そのベースになっているのがおそらく哲学。しかも、アメリカのディベートとは違い、論文形式なので、パフォーマンスでごまかすこともできない。非常に論理的に考える訓練をしっかり受けていると言えるだろう。
この本は、バカロレアの小論文対策としても使えるものなのだそうだ。
というわけで、私がきちんと読んだのは月曜日のみ。あとは流し読みで終わってしまった。
テーマがすべて身近で、改めて考えたことがないな、というものばかりなので読んでみるとそれなりに面白い。論理の展開方法について学びたい、という人には役に立つかも。

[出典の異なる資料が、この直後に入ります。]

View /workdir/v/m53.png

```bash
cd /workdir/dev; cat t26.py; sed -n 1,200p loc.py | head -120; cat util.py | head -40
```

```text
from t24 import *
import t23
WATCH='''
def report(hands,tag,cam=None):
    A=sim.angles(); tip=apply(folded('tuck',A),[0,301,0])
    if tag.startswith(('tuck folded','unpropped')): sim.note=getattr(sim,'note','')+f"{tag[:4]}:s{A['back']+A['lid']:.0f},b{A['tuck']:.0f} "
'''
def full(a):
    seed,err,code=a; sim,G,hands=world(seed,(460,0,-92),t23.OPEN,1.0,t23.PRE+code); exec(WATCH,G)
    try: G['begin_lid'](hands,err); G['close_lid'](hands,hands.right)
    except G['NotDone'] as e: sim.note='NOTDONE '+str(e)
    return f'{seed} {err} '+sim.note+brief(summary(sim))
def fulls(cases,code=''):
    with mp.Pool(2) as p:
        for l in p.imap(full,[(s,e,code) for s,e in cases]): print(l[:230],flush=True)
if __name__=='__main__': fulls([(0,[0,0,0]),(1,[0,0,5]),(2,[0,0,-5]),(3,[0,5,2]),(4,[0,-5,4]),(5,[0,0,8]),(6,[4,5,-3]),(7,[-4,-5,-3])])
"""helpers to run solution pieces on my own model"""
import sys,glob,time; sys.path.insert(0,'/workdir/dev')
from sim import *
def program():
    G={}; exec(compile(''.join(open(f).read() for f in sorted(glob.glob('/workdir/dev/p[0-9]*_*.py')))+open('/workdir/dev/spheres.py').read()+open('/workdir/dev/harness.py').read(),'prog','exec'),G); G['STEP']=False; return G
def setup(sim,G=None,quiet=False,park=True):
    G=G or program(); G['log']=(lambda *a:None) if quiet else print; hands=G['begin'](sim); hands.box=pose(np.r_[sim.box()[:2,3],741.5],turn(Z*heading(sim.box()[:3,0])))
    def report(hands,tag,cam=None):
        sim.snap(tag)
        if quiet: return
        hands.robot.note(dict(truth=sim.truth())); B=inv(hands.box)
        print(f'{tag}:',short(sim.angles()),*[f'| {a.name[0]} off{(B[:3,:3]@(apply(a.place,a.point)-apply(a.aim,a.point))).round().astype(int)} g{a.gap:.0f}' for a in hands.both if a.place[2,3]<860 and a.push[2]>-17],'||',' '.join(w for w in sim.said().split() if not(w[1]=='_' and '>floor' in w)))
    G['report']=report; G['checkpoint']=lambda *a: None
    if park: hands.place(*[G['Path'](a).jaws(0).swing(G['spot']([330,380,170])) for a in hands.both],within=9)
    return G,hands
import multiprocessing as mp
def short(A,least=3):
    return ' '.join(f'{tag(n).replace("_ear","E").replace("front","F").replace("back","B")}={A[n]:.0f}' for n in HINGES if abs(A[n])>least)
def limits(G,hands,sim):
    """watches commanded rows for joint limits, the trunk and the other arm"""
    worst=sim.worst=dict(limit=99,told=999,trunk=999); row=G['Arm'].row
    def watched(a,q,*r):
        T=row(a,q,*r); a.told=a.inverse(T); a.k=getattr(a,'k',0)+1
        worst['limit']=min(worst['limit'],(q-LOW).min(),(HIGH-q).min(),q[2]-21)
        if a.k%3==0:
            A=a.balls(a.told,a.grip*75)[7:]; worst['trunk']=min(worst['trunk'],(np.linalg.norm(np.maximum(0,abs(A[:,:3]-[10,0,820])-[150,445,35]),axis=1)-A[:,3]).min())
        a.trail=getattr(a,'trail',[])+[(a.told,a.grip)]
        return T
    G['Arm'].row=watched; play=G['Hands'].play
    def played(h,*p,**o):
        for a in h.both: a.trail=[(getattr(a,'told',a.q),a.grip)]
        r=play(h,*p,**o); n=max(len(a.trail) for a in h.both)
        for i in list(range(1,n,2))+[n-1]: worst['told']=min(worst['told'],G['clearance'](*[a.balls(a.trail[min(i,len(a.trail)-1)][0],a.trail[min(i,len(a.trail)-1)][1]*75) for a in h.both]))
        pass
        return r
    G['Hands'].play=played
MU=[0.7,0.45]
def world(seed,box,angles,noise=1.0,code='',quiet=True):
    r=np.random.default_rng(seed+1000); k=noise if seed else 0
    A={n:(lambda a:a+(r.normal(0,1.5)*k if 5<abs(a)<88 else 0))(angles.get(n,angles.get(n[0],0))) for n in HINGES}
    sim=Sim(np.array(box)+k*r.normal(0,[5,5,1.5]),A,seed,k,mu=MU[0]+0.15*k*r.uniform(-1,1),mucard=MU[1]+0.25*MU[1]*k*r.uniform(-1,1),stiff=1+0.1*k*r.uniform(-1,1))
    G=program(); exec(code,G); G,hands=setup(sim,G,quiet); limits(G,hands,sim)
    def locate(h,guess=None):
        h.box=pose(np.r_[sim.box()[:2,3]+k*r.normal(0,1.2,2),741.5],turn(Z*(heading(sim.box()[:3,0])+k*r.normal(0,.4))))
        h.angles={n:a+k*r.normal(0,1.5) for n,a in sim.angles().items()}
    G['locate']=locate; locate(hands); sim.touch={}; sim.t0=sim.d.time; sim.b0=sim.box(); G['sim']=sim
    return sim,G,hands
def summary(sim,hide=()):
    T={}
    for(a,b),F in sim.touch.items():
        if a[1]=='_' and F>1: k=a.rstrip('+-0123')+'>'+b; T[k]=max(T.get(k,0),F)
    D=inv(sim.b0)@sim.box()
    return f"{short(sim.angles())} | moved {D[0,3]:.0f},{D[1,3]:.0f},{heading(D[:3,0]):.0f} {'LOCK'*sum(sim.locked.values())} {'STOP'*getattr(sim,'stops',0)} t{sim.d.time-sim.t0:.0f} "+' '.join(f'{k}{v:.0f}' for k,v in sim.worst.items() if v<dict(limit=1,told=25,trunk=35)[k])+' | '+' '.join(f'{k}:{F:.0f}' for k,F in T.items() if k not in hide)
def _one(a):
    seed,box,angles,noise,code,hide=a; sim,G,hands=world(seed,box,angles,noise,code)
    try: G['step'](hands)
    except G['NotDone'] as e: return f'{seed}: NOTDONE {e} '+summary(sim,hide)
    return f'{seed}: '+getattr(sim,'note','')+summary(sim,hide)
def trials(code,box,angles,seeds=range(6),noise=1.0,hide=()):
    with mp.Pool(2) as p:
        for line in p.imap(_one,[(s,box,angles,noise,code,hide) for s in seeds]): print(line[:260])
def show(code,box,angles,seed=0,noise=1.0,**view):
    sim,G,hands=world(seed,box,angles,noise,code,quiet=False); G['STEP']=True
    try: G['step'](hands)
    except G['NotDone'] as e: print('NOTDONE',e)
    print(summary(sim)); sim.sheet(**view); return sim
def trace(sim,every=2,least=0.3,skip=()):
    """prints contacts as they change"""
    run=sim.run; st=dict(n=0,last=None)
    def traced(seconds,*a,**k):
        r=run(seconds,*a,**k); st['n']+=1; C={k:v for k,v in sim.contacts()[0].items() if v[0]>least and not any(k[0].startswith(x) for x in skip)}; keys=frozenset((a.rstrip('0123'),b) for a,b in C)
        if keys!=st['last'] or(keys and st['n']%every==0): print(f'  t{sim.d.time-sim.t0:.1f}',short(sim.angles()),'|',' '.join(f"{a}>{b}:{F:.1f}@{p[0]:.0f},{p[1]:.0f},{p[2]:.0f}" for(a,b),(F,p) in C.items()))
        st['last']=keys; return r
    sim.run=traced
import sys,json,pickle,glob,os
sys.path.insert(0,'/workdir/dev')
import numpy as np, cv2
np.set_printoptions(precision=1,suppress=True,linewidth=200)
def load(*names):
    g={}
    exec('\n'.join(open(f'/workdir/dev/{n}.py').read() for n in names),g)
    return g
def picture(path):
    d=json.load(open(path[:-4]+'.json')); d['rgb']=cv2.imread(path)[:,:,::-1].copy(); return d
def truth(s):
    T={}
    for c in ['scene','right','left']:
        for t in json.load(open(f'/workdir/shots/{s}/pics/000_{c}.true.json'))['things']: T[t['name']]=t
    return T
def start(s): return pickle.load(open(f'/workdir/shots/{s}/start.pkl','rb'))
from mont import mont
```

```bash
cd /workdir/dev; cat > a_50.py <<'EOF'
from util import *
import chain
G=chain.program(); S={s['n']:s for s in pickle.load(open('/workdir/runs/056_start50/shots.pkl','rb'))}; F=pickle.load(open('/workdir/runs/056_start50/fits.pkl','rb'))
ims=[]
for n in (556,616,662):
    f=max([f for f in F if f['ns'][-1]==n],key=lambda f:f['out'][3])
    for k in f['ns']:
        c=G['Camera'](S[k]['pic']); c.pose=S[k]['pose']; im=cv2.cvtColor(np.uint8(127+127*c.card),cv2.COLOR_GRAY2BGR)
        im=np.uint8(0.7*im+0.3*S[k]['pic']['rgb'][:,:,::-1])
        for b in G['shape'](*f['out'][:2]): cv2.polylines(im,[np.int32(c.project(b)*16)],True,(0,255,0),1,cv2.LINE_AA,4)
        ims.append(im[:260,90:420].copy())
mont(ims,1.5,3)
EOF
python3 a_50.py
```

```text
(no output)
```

翻訳がとても自然で、読みやすかったのもポイントが高い。
ただ、玄侑宗久さんの『しあわせる力』と前後して読んだので、タイミングが悪かったかもしれない。
実は、『しあわせる力』は、この本のアマゾンページの“この商品を買った人はこんな商品も買っています”で知ったのだが、内容はまったくの逆。哲学は前提として「考えることが善」だと思うが、禅では「頭は帽子掛けと思って無視しなさい」*2なので。
タイトルの「考える人とおめでたい人はどちらが幸せか?」の答は、やはり哲学なら当然の「考える人の方がより深い幸福を感じられる」という結論だった。
ただ、“考えるだけではなく、行動も伴ってはじめて新たな幸せを見つけられる”という言葉は、哲学書だけにとても新鮮だった。
タイトルでだまされる人が出ないように、あえて読書日記を書きました。
哲学に興味のある人、これを読んで面白そうと思った人はどうぞ。
私のアクション:考えた分だけ、行動する
以下は私のメモなので、興味のある方はどうぞ。※メモに関してこちらをご覧ください。
※「月曜日」の内容のみになります。ご注意ください。
考えることが幸せな瞬間をぶち壊しにするのは、考えることが「未来を先取り」することだから(P15)
幸福、そして楽しい時間というのは「今」のものなのである。
「自分にできることは、自分ではどうしようもないことを受け入れるか否かの選択のみである」(P21)
とストア派の哲学者であった皇帝マルクス・アウレリウスは言う。
(中略)
自分ではどうしようもないこと(親しい人の死、ライバルのほうが業績優秀であること、妻が他の男性に向ける羨望のまなざしなど)を受け入れないままでいると、不幸な現象に、第2の不幸、すなわち怒り、憎しみ、嫉妬といった負の感情がさらに上乗せされる。